A Family Affair, la recensione
Dentro una cornice che offre una (velata) satira di Hollywood, A Family Affair propone uno svolgimento convenzionale e personaggi poco incisivi
La nostra recensione di A Family Affair, disponibile su Netflix
Questi elementi potevano rendere A Family Affair un film stratificato, uno cioè che utilizza uno svolgimento convenzionale per portare avanti tra le righe ben più acuto discorso. Ma niente di tutto ciò accade, in quanto la cornice si rivela ben presto un pretesto. La storia inizia quando Zara decide finalmente di licenziarsi, vessata dal comportamento infantile di Chris e dalle sue assurde richieste. Giungendo a casa sua per scusarsi, quest'ultimo trova Brooke da sola: dopo aver iniziato a chiacchierare, tra i due scatta la scintilla e poco dopo una relazione, osteggiata dalla ragazza che non vede di buon occhio l'attore, di cui ben conosce l'incapacità di impegnarsi in una relazione seria e stabile.
La premessa di A Family Affair sembra avvicinarlo al recente The Idea of You, del quale però in fin dei conti condivide più che altro l'aspetto produttivo (il lancio di Zoey King come volto di Netflix come Nicholas Galitzine lo sta diventando di Prime Video). Al centro della storia non c'è tanto la relazione tra una star e una persona comune con differenza d'età (qui però meno marcata), ma Zara e il suo rapporto con Brooke. Sua è la prospettiva del racconto, sua la parabola di crescita a cui va incontro. Dalla seconda parte in poi, il film diventa così una generica storia famigliare, con una figlia che inizialmente non accetta il nuovo compagno della madre e finisce per imparare qualcosa su stessa (cosa che non accade sicuramente solo a Hollywood: il fatto che quest'ultimo sia un volto importa solo marginalmente).

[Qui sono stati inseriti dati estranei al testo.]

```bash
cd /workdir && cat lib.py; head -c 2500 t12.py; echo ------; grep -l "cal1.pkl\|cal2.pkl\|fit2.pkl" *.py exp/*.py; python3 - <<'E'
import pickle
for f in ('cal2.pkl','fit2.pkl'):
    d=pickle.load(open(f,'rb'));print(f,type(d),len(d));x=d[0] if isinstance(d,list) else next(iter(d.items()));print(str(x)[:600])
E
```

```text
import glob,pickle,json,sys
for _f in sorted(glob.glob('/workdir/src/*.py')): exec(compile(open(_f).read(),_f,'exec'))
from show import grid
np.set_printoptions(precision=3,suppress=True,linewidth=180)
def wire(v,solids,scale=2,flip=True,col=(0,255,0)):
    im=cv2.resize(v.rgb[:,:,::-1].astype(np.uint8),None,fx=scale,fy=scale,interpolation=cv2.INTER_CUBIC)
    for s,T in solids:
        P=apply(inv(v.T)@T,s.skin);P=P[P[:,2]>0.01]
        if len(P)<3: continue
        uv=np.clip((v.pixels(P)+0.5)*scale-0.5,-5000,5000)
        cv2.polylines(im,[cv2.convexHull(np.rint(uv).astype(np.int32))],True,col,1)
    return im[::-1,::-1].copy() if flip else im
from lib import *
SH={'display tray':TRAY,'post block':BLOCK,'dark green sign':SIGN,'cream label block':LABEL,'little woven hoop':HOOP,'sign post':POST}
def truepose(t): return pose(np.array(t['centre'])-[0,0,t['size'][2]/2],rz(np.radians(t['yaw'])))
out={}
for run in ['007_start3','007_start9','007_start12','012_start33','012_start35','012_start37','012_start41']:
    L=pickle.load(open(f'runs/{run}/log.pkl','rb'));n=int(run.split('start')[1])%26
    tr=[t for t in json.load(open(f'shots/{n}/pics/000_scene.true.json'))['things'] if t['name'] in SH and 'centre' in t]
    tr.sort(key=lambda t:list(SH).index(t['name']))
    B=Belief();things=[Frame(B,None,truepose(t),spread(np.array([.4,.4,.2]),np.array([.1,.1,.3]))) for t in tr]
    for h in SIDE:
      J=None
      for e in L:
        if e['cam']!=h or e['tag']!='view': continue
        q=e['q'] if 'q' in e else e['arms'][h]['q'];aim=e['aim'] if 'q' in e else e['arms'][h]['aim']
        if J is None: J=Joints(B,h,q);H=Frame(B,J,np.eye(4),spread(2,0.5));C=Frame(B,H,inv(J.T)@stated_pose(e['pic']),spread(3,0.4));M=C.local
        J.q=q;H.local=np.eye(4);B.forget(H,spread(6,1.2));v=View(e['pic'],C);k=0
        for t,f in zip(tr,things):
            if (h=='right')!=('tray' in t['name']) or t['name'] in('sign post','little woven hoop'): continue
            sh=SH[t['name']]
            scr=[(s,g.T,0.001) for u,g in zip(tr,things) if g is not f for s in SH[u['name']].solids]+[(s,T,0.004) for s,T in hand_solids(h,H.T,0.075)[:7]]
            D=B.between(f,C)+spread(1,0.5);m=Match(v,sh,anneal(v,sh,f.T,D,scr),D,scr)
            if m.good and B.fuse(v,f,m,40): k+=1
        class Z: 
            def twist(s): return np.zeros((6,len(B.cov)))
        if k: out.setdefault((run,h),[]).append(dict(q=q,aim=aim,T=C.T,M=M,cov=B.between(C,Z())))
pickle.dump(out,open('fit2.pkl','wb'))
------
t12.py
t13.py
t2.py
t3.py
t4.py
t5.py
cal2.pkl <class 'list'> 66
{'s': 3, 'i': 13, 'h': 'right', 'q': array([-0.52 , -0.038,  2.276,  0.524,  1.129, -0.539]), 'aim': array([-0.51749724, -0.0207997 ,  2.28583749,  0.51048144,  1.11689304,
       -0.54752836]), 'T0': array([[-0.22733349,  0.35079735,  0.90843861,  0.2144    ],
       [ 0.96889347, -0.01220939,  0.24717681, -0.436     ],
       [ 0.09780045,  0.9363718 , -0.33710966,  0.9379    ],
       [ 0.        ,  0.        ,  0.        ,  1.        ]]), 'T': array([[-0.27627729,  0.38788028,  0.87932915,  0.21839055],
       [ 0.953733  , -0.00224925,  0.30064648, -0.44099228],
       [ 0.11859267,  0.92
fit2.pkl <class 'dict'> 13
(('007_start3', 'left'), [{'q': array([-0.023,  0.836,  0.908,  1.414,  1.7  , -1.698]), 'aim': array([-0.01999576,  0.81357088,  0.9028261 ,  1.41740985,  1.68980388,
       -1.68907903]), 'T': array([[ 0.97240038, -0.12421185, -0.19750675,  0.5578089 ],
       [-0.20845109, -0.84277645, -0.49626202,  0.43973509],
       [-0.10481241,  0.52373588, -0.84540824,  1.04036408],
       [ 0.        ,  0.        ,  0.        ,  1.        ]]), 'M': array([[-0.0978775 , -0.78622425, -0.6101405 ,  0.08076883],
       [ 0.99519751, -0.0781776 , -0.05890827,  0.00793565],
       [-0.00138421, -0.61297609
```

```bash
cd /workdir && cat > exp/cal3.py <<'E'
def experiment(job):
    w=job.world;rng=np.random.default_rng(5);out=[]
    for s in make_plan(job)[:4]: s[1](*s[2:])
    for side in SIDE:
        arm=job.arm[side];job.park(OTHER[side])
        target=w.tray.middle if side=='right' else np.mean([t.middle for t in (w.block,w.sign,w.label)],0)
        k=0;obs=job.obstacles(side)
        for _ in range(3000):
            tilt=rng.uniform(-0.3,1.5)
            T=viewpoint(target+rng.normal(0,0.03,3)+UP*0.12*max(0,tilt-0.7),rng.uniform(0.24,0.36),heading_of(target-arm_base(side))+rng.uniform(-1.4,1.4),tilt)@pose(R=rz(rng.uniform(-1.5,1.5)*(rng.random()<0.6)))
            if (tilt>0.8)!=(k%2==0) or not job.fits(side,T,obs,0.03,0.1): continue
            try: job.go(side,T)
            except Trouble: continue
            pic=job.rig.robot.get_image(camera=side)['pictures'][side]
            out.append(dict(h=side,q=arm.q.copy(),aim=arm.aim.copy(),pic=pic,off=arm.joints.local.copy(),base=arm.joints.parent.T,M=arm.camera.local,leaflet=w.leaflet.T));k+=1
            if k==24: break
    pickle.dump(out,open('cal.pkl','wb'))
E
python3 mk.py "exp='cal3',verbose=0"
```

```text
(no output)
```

A avvallare questa sensazione di inconsistenza dell'operazione accorrono anche Zac Efon e Nicole Kidman, nei cui personaggi non manca un elemento meta. Brooke a un certo punto dice di essere australiana, agevolando una somiglianza con la sua interprete (con genitori della stessa provenienza) che sul grande schermo non trova più lo spazio di un tempo, così come in Chris si può vedere un riflesso di quello che (al momento) non è la carriera dell'ex star di High School Musical. Ma anche in questo caso sono meri specchietti per le allodole, spunti mai approfonditi. Se inoltre King, pur con un personaggio non certo sfaccettato, dimostra comunque una certa verve, le due star adulte offrono una performance al minimo sindacale e senza alcun trasporto, rendendo veramente difficile appassionarsi alla loro storia.